老金紅著臉說是,「我……我們鄉下人,節省慣了。」
眾人一時間竟然不知道該說什麼,聽起來還是這麼淳樸這麼無害,可卻因為他的謊言,把大家耍得團團轉。
而這一整個環節,無論衛生院的醫生,還是老金自己都存在問題。看這個神情其實他自己也知道私自吃藥不對,可住進來這麼長時間了,他自己吃藥這件事他是一個字不提,嘴巴可真緊吶!
要說不是故意的,舒今越都不信。
對於醫生來說,誤診本來就是失誤,沒及時糾正錯誤也就罷了,等發現誤診之後,居然不是仔細核對發出去多少藥,患者使用了多少,還剩多少,居然沒將剩下藥物回收處理,這就是最大的問題。

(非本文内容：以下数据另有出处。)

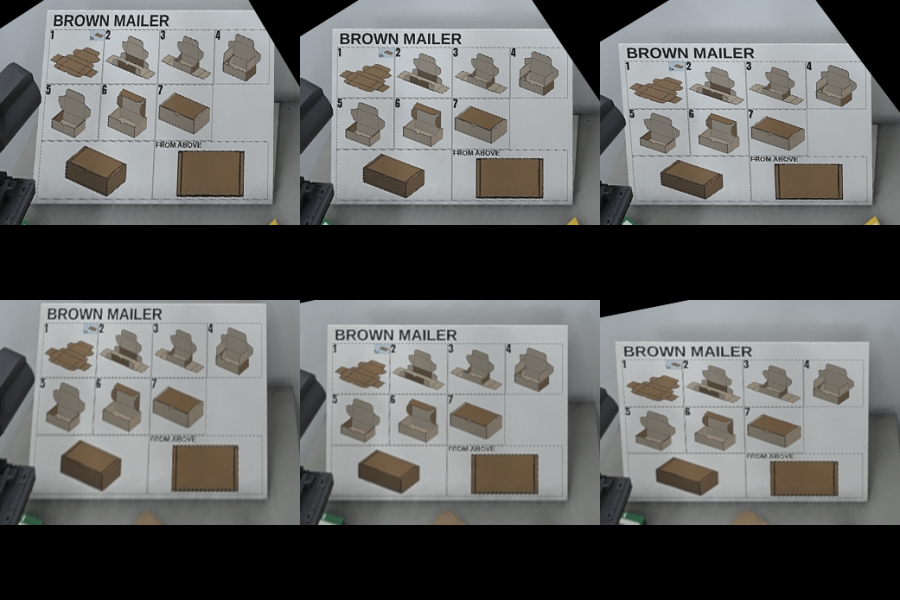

「其實,作為一名基層衛生工作者,我知道在基層存在一定的誤診率和漏診率,這是因為技術、設備等條件的限制,是在所難免的。」今越頓了頓,「據我推測,老金當時應該是使用了大劑量的鏈黴素,如果條件允許,我們可以找人去他所在鄉鎮核查就診記錄。」
她的意思很直白,她已經不信任老金的話了,他說吃了多少,吃了多久,他說什麼,她都不信。